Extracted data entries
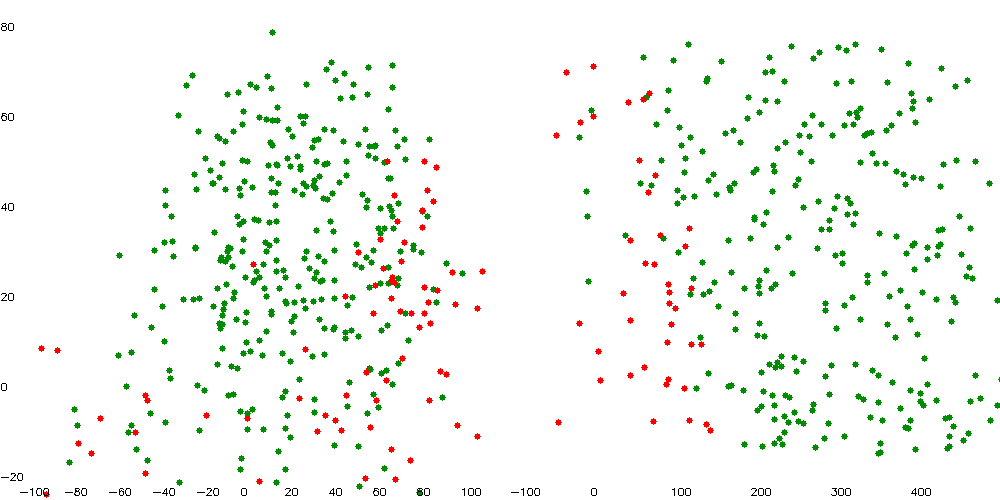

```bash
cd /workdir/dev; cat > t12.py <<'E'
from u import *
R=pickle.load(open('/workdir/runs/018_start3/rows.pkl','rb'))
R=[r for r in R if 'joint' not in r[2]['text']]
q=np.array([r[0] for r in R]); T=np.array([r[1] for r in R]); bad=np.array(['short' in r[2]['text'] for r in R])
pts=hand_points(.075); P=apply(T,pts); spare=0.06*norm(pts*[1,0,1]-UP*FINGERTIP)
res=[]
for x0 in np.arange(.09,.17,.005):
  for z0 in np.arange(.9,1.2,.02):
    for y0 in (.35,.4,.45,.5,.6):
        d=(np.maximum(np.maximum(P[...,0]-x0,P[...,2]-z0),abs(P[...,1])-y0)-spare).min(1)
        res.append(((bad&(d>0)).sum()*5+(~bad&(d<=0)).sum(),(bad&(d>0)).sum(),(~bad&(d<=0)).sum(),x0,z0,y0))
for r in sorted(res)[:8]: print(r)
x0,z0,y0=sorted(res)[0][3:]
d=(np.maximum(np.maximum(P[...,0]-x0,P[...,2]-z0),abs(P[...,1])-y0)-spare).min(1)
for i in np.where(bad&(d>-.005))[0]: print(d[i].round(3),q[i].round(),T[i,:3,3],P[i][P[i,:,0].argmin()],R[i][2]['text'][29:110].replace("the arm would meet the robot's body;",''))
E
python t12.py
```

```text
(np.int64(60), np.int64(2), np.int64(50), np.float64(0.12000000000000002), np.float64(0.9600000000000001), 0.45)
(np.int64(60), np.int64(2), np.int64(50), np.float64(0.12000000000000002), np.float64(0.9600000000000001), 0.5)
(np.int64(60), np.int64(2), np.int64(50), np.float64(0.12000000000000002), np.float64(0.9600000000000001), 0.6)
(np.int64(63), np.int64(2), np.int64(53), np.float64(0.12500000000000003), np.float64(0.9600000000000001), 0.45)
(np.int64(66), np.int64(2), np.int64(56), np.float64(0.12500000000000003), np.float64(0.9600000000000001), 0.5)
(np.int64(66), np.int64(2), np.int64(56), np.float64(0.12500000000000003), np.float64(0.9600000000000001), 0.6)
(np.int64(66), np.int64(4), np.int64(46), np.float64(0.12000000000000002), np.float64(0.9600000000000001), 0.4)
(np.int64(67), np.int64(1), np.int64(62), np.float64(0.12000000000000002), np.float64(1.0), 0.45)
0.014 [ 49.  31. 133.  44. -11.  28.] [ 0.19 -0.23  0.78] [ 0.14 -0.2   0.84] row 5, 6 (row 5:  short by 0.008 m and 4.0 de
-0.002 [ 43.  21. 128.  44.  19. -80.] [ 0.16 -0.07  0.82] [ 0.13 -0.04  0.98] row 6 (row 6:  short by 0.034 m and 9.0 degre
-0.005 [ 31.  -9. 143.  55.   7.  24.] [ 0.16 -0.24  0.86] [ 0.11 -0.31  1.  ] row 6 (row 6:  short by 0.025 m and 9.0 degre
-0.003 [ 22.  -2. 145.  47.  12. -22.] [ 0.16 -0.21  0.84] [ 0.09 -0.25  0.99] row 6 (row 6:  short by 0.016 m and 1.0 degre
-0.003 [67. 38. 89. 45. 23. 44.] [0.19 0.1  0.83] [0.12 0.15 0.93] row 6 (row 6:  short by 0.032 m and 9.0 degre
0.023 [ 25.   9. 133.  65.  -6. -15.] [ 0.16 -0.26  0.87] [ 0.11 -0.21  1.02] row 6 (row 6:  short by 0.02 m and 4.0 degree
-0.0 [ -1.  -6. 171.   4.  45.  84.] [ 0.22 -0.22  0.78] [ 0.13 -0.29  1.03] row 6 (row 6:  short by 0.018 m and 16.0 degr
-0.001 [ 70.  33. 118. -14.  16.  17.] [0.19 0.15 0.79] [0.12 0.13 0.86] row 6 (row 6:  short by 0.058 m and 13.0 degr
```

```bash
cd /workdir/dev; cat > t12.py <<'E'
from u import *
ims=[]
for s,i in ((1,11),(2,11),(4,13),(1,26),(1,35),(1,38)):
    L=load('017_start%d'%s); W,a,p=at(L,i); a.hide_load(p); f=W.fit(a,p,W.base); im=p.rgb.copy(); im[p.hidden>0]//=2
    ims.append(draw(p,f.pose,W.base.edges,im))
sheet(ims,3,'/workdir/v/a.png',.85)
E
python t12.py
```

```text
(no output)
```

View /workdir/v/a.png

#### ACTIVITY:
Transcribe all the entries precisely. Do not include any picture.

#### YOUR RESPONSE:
```bash
cd /workdir/dev; cat > t12.py <<'E'
from u import *
R=pickle.load(open('/workdir/runs/018_start3/rows.pkl','rb'))
R=[r for r in R if 'joint' not in r[2]['text']]
q=np.array([r[0] for r in R]); T=np.array([r[1] for r in R]); bad=np.array(['short' in r[2]['text'] for r in R])
pts=hand_points(.075); P=apply(T,pts); spare=0.06*norm(pts*[1,0,1]-UP*FINGERTIP)
res=[]
for x0 in np.arange(.09,.17,.005):
  for z0 in np.arange(.9,1.2,.02):
    for y0 in (.35,.4,.45,.5,.6):
        d=(np.maximum(np.maximum(P[...,0]-x0,P[...,2]-z0),abs(P[...,1])-y0)-spare).min(1)
        res.append(((bad&(d>0)).sum()*5+(~bad&(d<=0)).sum(),(bad&(d>0)).sum(),(~bad&(d<=0)).sum(),x0,z0,y0))
for r in sorted(res)[:8]: print(r)
x0,z0,y0=sorted(res)[0][3:]
d=(np.maximum(np.maximum(P[...,0]-x0,P[...,2]-z0),abs(P[...,1])-y0)-spare).min(1)
for i in np.where(bad&(d>-.005))[0]: print(d[i].round(3),q[i].round(),T[i,:3,3],P[i][P[i,:,0].argmin()],R[i][2]['text'][29:110].replace("the arm would meet the robot's body;",''))
E
python t12.py
```

```text
(np.int64(60), np.int64(2), np.int64(50), np.float64(0.12000000000000002), np.float64(0.9600000000000001), 0.45)
(np.int64(60), np.int64(2), np.int64(50), np.float64(0.12000000000000002), np.float64(0.9600000000000001), 0.5)
(np.int64(60), np.int64(2), np.int64(50), np.float64(0.12000000000000002), np.float64(0.9600000000000001), 0.6)
(np.int64(63), np.int64(2), np.int64(53), np.float64(0.12500000000000003), np.float64(0.9600000000000001), 0.45)
(np.int64(66), np.int64(2), np.int64(56), np.float64(0.12500000000000003), np.float64(0.9600000000000001), 0.5)
(np.int64(66), np.int64(2), np.int64(56), np.float64(0.12500000000000003), np.float64(0.9600000000000001), 0.6)
(np.int64(66), np.int64(4), np.int64(46), np.float64(0.12000000000000002), np.float64(0.9600000000000001), 0.4)
(np.int64(67), np.int64(1), np.int64(62), np.float64(0.12000000000000002), np.float64(1.0), 0.45)
0.014 [ 49.  31. 133.  44. -11.  28.] [ 0.19 -0.23  0.78] [ 0.14 -0.2   0.84] row 5, 6 (row 5:  short by 0.008 m and 4.0 de
-0.002 [ 43.  21. 128.  44.  19. -80.] [ 0.16 -0.07  0.82] [ 0.13 -0.04  0.98] row 6 (row 6:  short by 0.034 m and 9.0 degre
-0.005 [ 31.  -9. 143.  55.   7.  24.] [ 0.16 -0.24  0.86] [ 0.11 -0.31  1.  ] row 6 (row 6:  short by 0.025 m and 9.0 degre
-0.003 [ 22.  -2. 145.  47.  12. -22.] [ 0.16 -0.21  0.84] [ 0.09 -0.25  0.99] row 6 (row 6:  short by 0.016 m and 1.0 degre
-0.003 [67. 38. 89. 45. 23. 44.] [0.19 0.1  0.83] [0.12 0.15 0.93] row 6 (row 6:  short by 0.032 m and 9.0 degre
0.023 [ 25.   9. 133.  65.  -6. -15.] [ 0.16 -0.26  0.87] [ 0.11 -0.21  1.02] row 6 (row 6:  short by 0.02 m and 4.0 degree
-0.0 [ -1.  -6. 171.   4.  45.  84.] [ 0.22 -0.22  0.78] [ 0.13 -0.29  1.03] row 6 (row 6:  short by 0.018 m and 16.0 degr
-0.001 [ 70.  33. 118. -14.  16.  17.] [0.19 0.15 0.79] [0.12 0.13 0.86] row 6 (row 6:  short by 0.058 m and 13.0 degr
```

```bash
cd /workdir/dev; cat > t12.py <<'E'
from u import *
ims=[]
for s,i in ((1,11),(2,11),(4,13),(1,26),(1,35),(1,38)):
    L=load('017_start%d'%s); W,a,p=at(L,i); a.hide_load(p); f=W.fit(a,p,W.base); im=p.rgb.copy(); im[p.hidden>0]//=2
    ims.append(draw(p,f.pose,W.base.edges,im))
sheet(ims,3,'/workdir/v/a.png',.85)
E
python t12.py
```

```text
(no output)
```

View /workdir/v/a.png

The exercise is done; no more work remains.